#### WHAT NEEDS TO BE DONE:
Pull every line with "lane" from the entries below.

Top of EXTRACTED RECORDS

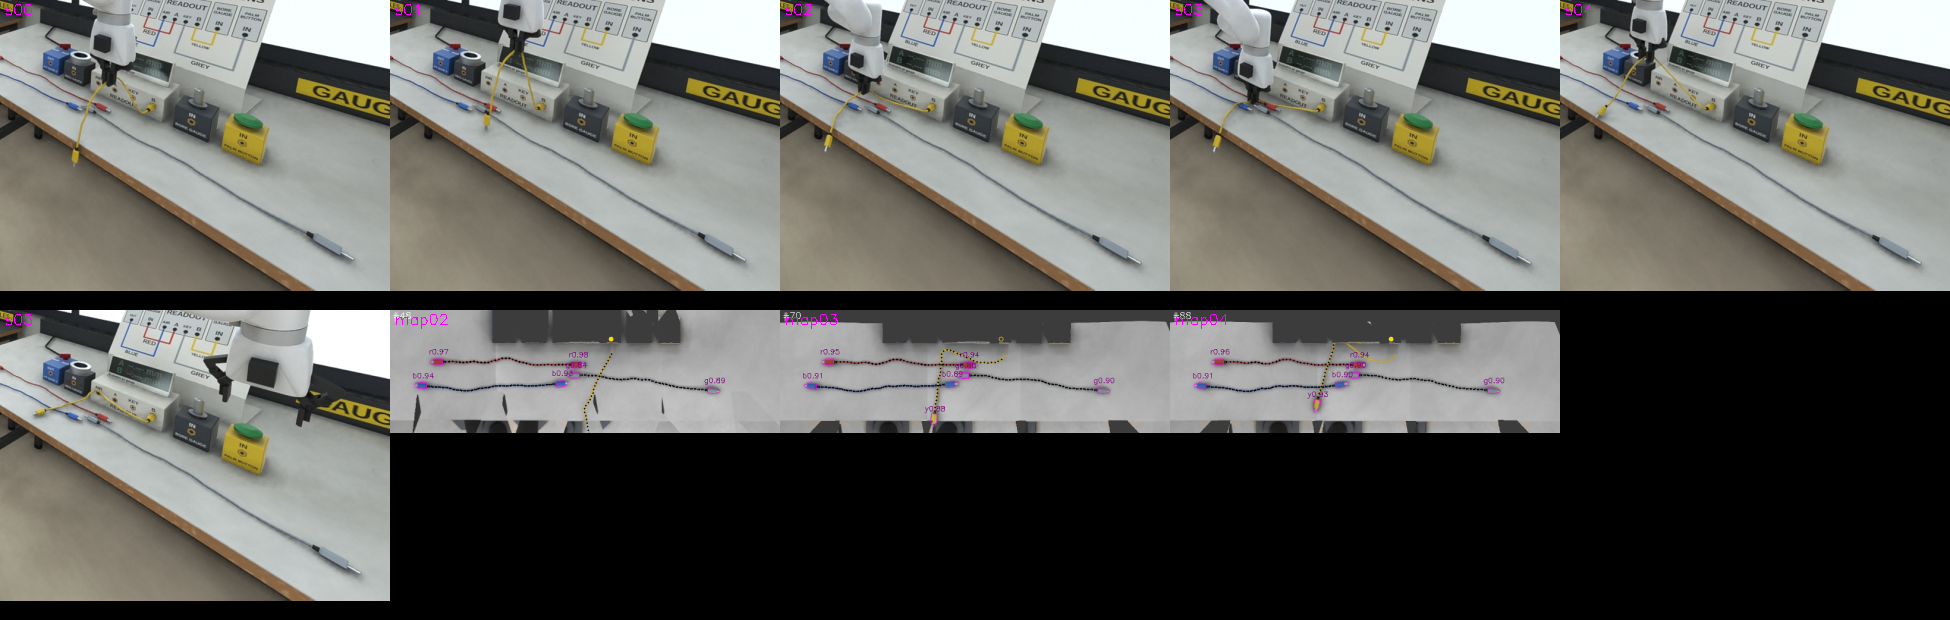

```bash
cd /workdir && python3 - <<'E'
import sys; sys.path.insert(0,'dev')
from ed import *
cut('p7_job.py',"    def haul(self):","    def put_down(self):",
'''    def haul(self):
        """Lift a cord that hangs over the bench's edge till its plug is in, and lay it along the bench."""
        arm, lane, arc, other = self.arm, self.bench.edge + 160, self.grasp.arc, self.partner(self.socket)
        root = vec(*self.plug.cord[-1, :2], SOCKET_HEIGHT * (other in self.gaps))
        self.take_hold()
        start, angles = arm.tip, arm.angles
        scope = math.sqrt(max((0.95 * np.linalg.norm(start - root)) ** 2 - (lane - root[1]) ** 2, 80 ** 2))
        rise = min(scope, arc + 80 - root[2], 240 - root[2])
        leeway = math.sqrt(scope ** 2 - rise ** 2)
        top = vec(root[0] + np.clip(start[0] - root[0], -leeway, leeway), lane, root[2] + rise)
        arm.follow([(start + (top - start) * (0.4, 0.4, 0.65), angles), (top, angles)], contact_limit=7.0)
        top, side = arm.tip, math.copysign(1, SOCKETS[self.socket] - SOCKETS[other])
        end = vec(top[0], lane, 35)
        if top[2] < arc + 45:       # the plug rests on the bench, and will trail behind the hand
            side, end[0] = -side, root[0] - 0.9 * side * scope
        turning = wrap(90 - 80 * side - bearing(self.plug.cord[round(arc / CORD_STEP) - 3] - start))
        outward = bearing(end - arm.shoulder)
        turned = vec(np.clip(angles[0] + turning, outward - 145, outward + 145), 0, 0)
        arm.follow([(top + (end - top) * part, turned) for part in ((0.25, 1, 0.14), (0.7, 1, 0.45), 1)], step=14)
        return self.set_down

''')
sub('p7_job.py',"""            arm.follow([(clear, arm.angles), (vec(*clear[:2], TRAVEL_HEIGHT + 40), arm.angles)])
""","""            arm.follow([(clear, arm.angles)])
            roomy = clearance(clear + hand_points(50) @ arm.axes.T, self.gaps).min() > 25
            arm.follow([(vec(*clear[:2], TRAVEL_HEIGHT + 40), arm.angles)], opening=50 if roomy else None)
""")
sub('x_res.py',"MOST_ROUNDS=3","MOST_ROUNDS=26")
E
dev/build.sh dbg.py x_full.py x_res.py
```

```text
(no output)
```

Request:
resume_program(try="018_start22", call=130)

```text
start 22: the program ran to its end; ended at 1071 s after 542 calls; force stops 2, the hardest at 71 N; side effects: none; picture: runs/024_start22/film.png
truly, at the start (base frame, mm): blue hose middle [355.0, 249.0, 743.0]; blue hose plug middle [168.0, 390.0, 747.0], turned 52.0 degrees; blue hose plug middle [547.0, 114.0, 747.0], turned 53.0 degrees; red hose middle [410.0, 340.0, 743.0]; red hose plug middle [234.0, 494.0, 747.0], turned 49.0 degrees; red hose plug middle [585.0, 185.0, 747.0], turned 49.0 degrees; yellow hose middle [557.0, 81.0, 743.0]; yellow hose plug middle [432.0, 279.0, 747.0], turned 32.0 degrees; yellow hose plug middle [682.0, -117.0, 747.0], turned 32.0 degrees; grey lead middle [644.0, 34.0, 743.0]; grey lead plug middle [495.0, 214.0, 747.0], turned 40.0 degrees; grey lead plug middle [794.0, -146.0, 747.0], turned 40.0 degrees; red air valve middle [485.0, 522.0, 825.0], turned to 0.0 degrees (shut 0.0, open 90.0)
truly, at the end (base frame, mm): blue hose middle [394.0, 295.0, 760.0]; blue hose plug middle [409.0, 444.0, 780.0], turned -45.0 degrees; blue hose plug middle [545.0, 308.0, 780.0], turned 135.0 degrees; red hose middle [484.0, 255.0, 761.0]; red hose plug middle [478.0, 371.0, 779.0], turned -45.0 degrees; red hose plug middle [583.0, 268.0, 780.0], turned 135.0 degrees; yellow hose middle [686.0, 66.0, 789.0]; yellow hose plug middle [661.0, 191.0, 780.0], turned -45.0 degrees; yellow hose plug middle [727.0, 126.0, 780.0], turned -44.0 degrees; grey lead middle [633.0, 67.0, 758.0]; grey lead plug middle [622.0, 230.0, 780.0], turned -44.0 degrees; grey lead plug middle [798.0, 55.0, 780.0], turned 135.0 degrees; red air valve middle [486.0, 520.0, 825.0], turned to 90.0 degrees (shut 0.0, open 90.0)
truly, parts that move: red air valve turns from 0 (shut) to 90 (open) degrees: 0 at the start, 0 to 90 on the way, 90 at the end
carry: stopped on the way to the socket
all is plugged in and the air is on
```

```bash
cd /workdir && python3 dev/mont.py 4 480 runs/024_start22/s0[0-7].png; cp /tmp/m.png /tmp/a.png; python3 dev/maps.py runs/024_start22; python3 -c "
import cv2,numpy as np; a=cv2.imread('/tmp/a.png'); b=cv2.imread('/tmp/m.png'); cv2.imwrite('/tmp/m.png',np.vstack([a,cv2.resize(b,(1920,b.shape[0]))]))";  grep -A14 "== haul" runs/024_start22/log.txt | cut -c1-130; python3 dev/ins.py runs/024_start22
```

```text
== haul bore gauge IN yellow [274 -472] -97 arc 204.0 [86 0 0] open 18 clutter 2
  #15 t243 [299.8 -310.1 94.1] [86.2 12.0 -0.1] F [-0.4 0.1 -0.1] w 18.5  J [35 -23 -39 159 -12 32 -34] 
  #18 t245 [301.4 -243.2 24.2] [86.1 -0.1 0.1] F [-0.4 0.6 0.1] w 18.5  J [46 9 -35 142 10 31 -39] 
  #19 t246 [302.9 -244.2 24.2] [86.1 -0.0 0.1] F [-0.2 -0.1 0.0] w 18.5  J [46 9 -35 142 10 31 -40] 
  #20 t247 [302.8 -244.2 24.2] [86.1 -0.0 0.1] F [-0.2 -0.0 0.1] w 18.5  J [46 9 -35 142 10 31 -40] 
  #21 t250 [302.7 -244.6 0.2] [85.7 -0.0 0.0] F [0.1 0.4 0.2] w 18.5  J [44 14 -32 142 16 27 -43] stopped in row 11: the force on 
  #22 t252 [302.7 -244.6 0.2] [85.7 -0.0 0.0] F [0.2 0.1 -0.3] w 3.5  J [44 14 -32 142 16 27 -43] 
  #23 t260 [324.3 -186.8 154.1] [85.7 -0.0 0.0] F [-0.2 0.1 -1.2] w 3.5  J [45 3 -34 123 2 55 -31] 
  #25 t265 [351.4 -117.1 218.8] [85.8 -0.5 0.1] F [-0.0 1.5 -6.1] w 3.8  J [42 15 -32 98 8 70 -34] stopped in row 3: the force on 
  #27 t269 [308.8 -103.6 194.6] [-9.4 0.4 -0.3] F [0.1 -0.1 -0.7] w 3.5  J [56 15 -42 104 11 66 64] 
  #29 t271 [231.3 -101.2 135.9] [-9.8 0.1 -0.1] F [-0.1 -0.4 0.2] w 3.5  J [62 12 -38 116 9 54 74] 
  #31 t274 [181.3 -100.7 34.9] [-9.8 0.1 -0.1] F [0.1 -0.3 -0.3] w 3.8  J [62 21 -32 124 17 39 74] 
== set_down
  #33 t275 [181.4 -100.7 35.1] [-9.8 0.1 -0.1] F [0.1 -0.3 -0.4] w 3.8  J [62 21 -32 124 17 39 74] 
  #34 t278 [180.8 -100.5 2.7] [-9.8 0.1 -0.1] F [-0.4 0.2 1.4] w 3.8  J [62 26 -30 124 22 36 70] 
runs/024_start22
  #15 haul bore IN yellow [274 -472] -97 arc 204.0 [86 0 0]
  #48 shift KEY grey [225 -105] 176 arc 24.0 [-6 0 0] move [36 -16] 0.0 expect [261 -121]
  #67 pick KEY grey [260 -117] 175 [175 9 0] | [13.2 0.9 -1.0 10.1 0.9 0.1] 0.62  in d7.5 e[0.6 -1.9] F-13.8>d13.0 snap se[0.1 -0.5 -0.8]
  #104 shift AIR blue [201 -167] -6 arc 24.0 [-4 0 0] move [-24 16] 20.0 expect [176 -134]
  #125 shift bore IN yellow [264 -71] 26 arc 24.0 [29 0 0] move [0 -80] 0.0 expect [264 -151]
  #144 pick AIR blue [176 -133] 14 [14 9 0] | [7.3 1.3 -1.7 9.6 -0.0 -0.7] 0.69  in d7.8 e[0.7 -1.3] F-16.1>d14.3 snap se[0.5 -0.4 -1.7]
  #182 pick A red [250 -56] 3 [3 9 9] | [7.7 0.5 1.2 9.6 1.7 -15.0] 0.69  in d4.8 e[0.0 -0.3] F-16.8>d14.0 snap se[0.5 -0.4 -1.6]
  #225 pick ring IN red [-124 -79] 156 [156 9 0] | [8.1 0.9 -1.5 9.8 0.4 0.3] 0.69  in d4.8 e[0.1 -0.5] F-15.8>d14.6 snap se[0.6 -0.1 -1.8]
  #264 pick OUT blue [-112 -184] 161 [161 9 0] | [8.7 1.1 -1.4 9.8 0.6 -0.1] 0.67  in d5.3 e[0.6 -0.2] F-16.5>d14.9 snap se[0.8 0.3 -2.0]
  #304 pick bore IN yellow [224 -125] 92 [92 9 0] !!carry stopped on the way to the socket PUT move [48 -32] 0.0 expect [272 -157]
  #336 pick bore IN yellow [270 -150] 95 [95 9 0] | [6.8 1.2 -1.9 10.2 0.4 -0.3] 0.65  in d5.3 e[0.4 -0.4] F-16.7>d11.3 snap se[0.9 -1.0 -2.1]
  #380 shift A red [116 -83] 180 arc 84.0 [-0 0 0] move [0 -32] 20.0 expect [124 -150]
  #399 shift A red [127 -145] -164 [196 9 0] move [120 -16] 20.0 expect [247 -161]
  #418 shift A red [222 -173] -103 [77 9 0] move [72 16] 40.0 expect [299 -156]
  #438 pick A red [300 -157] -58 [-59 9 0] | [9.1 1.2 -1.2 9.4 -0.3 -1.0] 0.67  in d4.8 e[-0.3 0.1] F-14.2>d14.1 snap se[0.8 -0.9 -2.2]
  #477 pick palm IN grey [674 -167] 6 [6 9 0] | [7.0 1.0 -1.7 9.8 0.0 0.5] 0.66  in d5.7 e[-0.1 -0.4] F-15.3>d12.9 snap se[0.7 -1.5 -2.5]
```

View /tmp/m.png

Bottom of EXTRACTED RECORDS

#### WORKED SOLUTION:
        arm, lane, arc, other = self.arm, self.bench.edge + 160, self.grasp.arc, self.partner(self.socket)
        scope = math.sqrt(max((0.95 * np.linalg.norm(start - root)) ** 2 - (lane - root[1]) ** 2, 80 ** 2))
        top = vec(root[0] + np.clip(start[0] - root[0], -leeway, leeway), lane, root[2] + rise)
        end = vec(top[0], lane, 35)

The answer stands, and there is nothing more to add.